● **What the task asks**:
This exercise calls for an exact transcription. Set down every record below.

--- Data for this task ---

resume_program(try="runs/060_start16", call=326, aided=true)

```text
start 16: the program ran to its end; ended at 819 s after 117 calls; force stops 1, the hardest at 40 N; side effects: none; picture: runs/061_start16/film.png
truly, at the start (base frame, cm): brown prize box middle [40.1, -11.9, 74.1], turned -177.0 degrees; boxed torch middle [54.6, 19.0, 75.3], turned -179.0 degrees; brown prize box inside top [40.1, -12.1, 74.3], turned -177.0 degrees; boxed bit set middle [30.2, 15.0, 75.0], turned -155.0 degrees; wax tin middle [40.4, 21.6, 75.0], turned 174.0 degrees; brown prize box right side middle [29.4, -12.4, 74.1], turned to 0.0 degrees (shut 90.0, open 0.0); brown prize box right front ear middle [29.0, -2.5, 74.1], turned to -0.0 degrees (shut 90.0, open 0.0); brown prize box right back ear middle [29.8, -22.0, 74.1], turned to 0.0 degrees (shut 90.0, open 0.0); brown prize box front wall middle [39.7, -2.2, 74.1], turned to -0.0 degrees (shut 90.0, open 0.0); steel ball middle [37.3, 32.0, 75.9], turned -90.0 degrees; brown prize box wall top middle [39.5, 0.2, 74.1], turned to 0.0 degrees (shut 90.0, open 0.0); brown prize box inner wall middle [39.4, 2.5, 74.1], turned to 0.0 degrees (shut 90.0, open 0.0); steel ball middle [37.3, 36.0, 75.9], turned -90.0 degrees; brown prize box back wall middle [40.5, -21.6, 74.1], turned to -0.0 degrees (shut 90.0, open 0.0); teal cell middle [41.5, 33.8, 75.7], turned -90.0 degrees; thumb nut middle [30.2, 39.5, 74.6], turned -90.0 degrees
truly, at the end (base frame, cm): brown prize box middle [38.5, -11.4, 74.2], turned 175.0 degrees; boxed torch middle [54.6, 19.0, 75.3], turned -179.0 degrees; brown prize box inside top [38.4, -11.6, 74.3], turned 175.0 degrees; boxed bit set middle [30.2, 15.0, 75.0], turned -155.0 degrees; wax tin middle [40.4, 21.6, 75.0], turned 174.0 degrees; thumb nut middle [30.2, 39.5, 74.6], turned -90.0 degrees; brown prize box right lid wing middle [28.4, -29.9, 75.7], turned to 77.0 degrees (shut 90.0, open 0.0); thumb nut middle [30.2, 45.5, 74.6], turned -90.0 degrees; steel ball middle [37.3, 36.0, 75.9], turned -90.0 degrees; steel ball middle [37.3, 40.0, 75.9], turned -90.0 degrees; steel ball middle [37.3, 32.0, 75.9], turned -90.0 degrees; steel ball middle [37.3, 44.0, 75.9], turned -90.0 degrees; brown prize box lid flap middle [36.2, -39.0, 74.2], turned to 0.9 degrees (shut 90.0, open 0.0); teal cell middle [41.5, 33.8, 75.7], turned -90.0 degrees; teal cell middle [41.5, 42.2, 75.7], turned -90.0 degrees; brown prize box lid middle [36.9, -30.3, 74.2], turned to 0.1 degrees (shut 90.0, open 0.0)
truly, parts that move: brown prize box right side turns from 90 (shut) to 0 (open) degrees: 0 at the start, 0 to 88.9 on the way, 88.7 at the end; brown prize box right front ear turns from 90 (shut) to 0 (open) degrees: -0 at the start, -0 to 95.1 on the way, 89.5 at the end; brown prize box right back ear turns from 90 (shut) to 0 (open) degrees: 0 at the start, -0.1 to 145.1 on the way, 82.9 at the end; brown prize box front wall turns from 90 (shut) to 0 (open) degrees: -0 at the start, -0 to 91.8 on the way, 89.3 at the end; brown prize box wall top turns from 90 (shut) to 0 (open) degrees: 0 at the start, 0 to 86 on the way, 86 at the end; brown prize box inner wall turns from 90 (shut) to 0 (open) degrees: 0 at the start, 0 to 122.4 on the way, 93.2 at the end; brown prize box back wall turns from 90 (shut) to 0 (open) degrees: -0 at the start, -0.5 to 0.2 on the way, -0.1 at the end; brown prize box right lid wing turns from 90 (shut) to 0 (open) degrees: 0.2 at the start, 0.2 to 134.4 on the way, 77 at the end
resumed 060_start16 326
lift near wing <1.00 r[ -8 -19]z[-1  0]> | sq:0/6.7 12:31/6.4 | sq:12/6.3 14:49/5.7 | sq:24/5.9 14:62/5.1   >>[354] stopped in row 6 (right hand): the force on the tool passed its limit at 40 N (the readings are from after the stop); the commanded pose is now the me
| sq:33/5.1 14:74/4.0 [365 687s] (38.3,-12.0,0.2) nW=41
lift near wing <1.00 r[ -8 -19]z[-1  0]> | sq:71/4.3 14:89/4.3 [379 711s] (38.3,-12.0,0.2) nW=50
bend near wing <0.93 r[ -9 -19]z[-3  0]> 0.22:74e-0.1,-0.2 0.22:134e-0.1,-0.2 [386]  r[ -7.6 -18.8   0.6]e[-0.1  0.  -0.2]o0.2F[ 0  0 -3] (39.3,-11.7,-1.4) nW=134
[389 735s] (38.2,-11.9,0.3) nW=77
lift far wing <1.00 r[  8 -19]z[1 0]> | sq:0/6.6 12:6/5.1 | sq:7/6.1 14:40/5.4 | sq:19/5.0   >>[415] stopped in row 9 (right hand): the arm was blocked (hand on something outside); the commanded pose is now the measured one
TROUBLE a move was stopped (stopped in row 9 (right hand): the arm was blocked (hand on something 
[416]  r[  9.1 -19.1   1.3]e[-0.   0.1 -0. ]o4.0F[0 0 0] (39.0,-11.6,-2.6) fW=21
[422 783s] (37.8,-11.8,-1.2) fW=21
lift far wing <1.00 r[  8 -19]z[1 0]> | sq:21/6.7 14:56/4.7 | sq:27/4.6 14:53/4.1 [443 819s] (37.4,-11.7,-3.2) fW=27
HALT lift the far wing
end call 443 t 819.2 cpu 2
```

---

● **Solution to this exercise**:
resume_program(try="runs/060_start16", call=326, aided=true)

```text
start 16: the program ran to its end; ended at 819 s after 117 calls; force stops 1, the hardest at 40 N; side effects: none; picture: runs/061_start16/film.png
truly, at the start (base frame, cm): brown prize box middle [40.1, -11.9, 74.1], turned -177.0 degrees; boxed torch middle [54.6, 19.0, 75.3], turned -179.0 degrees; brown prize box inside top [40.1, -12.1, 74.3], turned -177.0 degrees; boxed bit set middle [30.2, 15.0, 75.0], turned -155.0 degrees; wax tin middle [40.4, 21.6, 75.0], turned 174.0 degrees; brown prize box right side middle [29.4, -12.4, 74.1], turned to 0.0 degrees (shut 90.0, open 0.0); brown prize box right front ear middle [29.0, -2.5, 74.1], turned to -0.0 degrees (shut 90.0, open 0.0); brown prize box right back ear middle [29.8, -22.0, 74.1], turned to 0.0 degrees (shut 90.0, open 0.0); brown prize box front wall middle [39.7, -2.2, 74.1], turned to -0.0 degrees (shut 90.0, open 0.0); steel ball middle [37.3, 32.0, 75.9], turned -90.0 degrees; brown prize box wall top middle [39.5, 0.2, 74.1], turned to 0.0 degrees (shut 90.0, open 0.0); brown prize box inner wall middle [39.4, 2.5, 74.1], turned to 0.0 degrees (shut 90.0, open 0.0); steel ball middle [37.3, 36.0, 75.9], turned -90.0 degrees; brown prize box back wall middle [40.5, -21.6, 74.1], turned to -0.0 degrees (shut 90.0, open 0.0); teal cell middle [41.5, 33.8, 75.7], turned -90.0 degrees; thumb nut middle [30.2, 39.5, 74.6], turned -90.0 degrees
truly, at the end (base frame, cm): brown prize box middle [38.5, -11.4, 74.2], turned 175.0 degrees; boxed torch middle [54.6, 19.0, 75.3], turned -179.0 degrees; brown prize box inside top [38.4, -11.6, 74.3], turned 175.0 degrees; boxed bit set middle [30.2, 15.0, 75.0], turned -155.0 degrees; wax tin middle [40.4, 21.6, 75.0], turned 174.0 degrees; thumb nut middle [30.2, 39.5, 74.6], turned -90.0 degrees; brown prize box right lid wing middle [28.4, -29.9, 75.7], turned to 77.0 degrees (shut 90.0, open 0.0); thumb nut middle [30.2, 45.5, 74.6], turned -90.0 degrees; steel ball middle [37.3, 36.0, 75.9], turned -90.0 degrees; steel ball middle [37.3, 40.0, 75.9], turned -90.0 degrees; steel ball middle [37.3, 32.0, 75.9], turned -90.0 degrees; steel ball middle [37.3, 44.0, 75.9], turned -90.0 degrees; brown prize box lid flap middle [36.2, -39.0, 74.2], turned to 0.9 degrees (shut 90.0, open 0.0); teal cell middle [41.5, 33.8, 75.7], turned -90.0 degrees; teal cell middle [41.5, 42.2, 75.7], turned -90.0 degrees; brown prize box lid middle [36.9, -30.3, 74.2], turned to 0.1 degrees (shut 90.0, open 0.0)
truly, parts that move: brown prize box right side turns from 90 (shut) to 0 (open) degrees: 0 at the start, 0 to 88.9 on the way, 88.7 at the end; brown prize box right front ear turns from 90 (shut) to 0 (open) degrees: -0 at the start, -0 to 95.1 on the way, 89.5 at the end; brown prize box right back ear turns from 90 (shut) to 0 (open) degrees: 0 at the start, -0.1 to 145.1 on the way, 82.9 at the end; brown prize box front wall turns from 90 (shut) to 0 (open) degrees: -0 at the start, -0 to 91.8 on the way, 89.3 at the end; brown prize box wall top turns from 90 (shut) to 0 (open) degrees: 0 at the start, 0 to 86 on the way, 86 at the end; brown prize box inner wall turns from 90 (shut) to 0 (open) degrees: 0 at the start, 0 to 122.4 on the way, 93.2 at the end; brown prize box back wall turns from 90 (shut) to 0 (open) degrees: -0 at the start, -0.5 to 0.2 on the way, -0.1 at the end; brown prize box right lid wing turns from 90 (shut) to 0 (open) degrees: 0.2 at the start, 0.2 to 134.4 on the way, 77 at the end
resumed 060_start16 326
lift near wing <1.00 r[ -8 -19]z[-1  0]> | sq:0/6.7 12:31/6.4 | sq:12/6.3 14:49/5.7 | sq:24/5.9 14:62/5.1   >>[354] stopped in row 6 (right hand): the force on the tool passed its limit at 40 N (the readings are from after the stop); the commanded pose is now the me
| sq:33/5.1 14:74/4.0 [365 687s] (38.3,-12.0,0.2) nW=41
lift near wing <1.00 r[ -8 -19]z[-1  0]> | sq:71/4.3 14:89/4.3 [379 711s] (38.3,-12.0,0.2) nW=50
bend near wing <0.93 r[ -9 -19]z[-3  0]> 0.22:74e-0.1,-0.2 0.22:134e-0.1,-0.2 [386]  r[ -7.6 -18.8   0.6]e[-0.1  0.  -0.2]o0.2F[ 0  0 -3] (39.3,-11.7,-1.4) nW=134
[389 735s] (38.2,-11.9,0.3) nW=77
lift far wing <1.00 r[  8 -19]z[1 0]> | sq:0/6.6 12:6/5.1 | sq:7/6.1 14:40/5.4 | sq:19/5.0   >>[415] stopped in row 9 (right hand): the arm was blocked (hand on something outside); the commanded pose is now the measured one
TROUBLE a move was stopped (stopped in row 9 (right hand): the arm was blocked (hand on something 
[416]  r[  9.1 -19.1   1.3]e[-0.   0.1 -0. ]o4.0F[0 0 0] (39.0,-11.6,-2.6) fW=21
[422 783s] (37.8,-11.8,-1.2) fW=21
lift far wing <1.00 r[  8 -19]z[1 0]> | sq:21/6.7 14:56/4.7 | sq:27/4.6 14:53/4.1 [443 819s] (37.4,-11.7,-3.2) fW=27
HALT lift the far wing
end call 443 t 819.2 cpu 2
```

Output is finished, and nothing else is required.